2015/10/14 10/8OS作業

名稱
10/8OS作業
日期
2015/10/14
課程名稱
作業系統
指導教師
劉艾華
心得
1.
Give two reasons why caches are useful.
What problems do they solve?
What problems do they cause?
If a cache can be made as large as the device for which it is caching
(for instance, a cache as large as a disk), why not make it that large and eliminate the device?

Caches are useful when two or more components need to ex-change data, and the components perform transfers at differing speeds.
If the fast device finds the data it needs in the cache, it need not wait for the slower device.

Caches solve the transfer problem.

If a component has a data value change, and the datum is also in the cache, the cache must also be updated.

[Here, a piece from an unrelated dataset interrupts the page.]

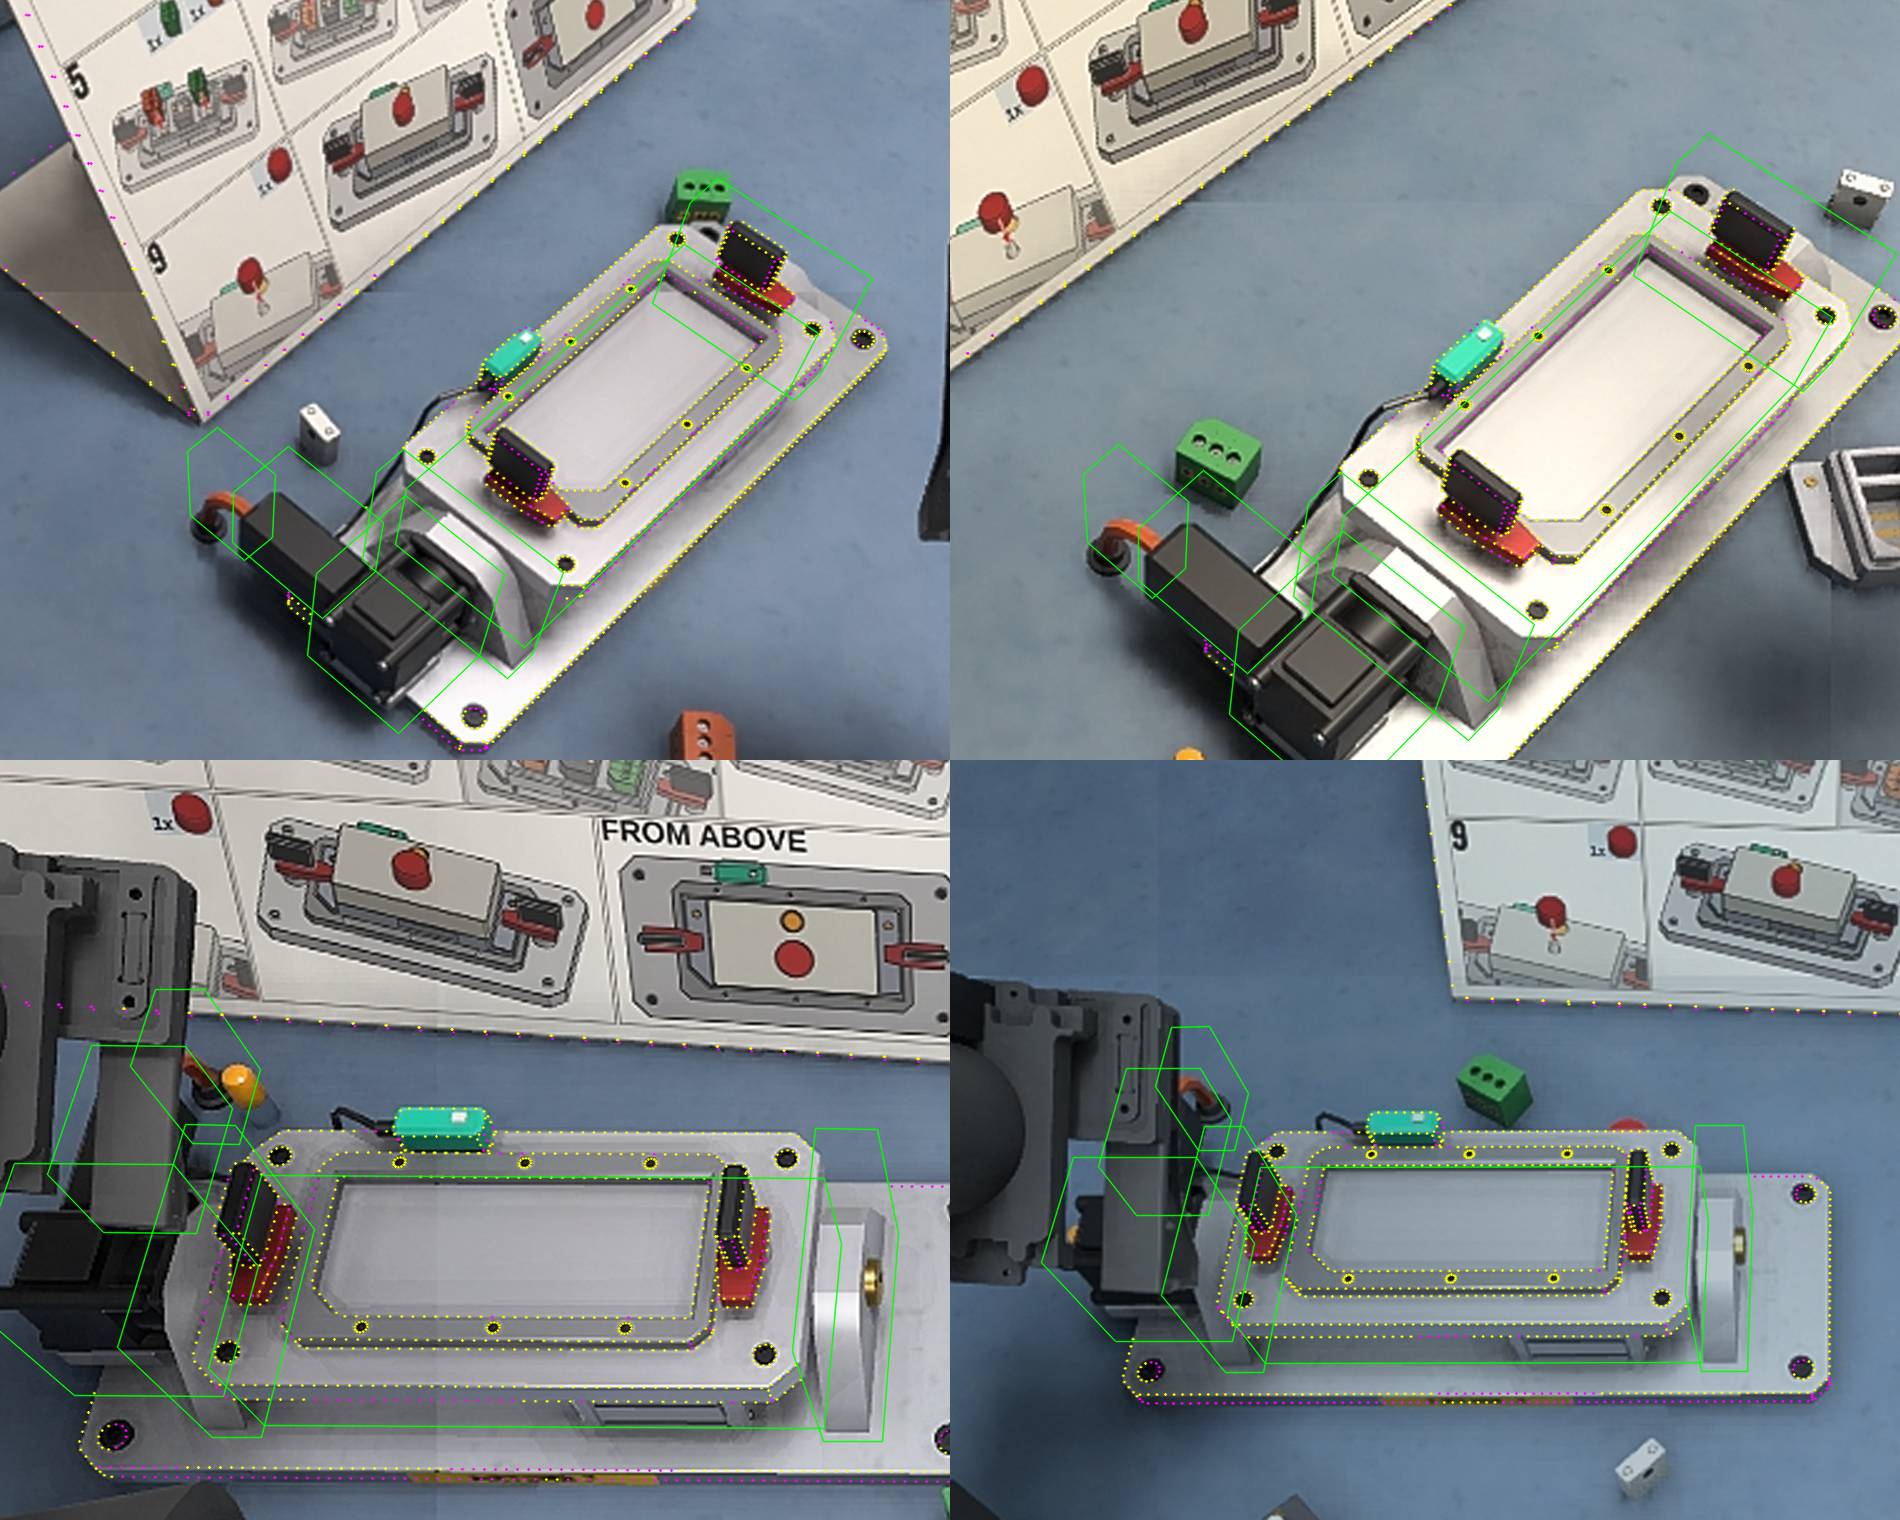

If the component retains its data when electricity is removed, the cache must retain data as well.
Faster storage tends to be more expensive


2.
What Is the purpose of interrupts? What are the differences between a trap and an interrupt?
Can traps be generated intentionally by a user program?
If so, for what purpose?

An interrupt is a hardware-generated change of flow within the system.

An interrupt handler is called to deal with the cause of the interrupt; control is then returned to the interrupted context and instruction.
A trap is a software-generated interrupt. An interrupt can be used to signal the completion of an I/O to obviate the need for device polling.

A trap can be generated intentionally by a user program. It can be used to call operating system routines or to catch arithmetic errors.

3.
Please tell the functional differences between CPU and device controller.
Is there any similarity between them?

A device controller is a part of a computer system that makes sense of the signals going to, and coming from the CPU .
Because of the different CPU architectures such as data/instruction format,distribution,decoding,different interface and mode of operation are different,but use may also be mixed.

4.
Please discuss, in your own words, the cycle of the handling of an interrupt.

When the CPU is interrupted, it stops what it is doing and immediately transfers execution to a fixed location.
The fixed location usually contains the starting address where the service routine for the interrupt is located.
The interrupt service routine executes; on completion, the CPU resumes the interrupted computation.